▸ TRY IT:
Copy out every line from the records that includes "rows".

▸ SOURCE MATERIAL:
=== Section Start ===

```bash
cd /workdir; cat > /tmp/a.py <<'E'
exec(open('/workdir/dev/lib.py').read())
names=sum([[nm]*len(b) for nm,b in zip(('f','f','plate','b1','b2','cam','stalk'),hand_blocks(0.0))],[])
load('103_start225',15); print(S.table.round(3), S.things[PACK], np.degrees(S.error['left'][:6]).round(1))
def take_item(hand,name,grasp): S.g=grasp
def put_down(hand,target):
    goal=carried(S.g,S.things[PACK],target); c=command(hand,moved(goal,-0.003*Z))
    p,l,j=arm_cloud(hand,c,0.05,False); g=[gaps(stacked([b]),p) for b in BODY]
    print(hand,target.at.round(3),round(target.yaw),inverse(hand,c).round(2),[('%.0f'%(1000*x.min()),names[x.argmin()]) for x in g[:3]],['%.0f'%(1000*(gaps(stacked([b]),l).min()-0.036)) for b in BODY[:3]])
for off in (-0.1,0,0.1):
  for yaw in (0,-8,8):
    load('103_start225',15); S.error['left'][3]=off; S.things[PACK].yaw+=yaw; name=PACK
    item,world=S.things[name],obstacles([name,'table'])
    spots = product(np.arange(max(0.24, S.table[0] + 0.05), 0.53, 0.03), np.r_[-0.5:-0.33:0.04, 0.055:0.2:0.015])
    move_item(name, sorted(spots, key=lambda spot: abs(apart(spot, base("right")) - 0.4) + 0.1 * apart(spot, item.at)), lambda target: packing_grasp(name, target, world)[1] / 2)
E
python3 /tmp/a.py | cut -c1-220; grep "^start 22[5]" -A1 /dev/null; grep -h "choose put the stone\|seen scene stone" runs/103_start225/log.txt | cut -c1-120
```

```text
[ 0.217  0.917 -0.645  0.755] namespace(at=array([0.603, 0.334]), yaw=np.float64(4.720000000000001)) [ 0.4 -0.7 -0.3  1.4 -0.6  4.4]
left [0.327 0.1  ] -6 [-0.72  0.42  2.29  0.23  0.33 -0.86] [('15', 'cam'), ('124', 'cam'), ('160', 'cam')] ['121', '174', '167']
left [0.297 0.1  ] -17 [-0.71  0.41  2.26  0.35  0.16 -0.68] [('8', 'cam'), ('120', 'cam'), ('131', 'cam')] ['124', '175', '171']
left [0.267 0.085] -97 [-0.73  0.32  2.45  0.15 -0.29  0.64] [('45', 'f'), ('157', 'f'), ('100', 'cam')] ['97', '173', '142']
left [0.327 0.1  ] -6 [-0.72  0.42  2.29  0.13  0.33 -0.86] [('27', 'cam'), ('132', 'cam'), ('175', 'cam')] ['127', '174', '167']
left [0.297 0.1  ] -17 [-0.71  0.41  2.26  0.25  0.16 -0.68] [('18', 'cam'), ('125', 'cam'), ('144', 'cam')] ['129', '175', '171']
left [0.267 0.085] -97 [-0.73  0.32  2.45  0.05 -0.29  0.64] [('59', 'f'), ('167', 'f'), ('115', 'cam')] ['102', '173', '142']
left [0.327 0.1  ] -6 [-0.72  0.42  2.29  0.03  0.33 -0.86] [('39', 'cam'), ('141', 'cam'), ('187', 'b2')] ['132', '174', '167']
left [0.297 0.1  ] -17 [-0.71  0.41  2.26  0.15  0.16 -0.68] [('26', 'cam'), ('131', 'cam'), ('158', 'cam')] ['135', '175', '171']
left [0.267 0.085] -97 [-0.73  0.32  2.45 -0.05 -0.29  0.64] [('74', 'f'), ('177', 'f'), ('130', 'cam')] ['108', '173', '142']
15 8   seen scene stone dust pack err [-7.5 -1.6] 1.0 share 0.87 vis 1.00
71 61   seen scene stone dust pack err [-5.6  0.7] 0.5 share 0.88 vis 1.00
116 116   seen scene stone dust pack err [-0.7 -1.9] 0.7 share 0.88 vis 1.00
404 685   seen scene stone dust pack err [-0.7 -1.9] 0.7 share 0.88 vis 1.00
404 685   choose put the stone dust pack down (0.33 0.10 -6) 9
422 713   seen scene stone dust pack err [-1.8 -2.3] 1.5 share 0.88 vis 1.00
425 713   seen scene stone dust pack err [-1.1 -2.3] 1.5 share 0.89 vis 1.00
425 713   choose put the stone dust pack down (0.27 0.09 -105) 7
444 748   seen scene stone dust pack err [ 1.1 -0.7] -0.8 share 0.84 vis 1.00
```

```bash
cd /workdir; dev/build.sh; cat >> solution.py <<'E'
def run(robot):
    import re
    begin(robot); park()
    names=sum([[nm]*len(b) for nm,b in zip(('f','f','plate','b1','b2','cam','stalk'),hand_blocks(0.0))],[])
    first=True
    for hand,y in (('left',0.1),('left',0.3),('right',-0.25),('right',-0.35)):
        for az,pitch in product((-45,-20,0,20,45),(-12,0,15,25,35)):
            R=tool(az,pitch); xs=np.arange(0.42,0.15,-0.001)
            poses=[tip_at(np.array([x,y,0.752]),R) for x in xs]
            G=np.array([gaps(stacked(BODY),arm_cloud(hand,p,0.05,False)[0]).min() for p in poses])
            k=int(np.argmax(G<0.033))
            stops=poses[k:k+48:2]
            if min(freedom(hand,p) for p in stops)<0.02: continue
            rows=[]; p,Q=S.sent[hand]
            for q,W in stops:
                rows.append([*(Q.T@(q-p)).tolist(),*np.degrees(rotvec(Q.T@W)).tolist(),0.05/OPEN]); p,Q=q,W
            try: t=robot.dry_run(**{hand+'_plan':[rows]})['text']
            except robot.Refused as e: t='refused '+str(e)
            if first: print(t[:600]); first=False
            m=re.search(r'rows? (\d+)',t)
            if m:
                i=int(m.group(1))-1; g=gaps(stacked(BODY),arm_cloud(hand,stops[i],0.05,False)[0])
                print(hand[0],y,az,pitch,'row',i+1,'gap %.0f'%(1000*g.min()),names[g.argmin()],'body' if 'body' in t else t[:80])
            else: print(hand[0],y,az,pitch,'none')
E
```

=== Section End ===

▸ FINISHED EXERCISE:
            rows=[]; p,Q=S.sent[hand]
                rows.append([*(Q.T@(q-p)).tolist(),*np.degrees(rotvec(Q.T@W)).tolist(),0.05/OPEN]); p,Q=q,W
            try: t=robot.dry_run(**{hand+'_plan':[rows]})['text']
            m=re.search(r'rows? (\d+)',t)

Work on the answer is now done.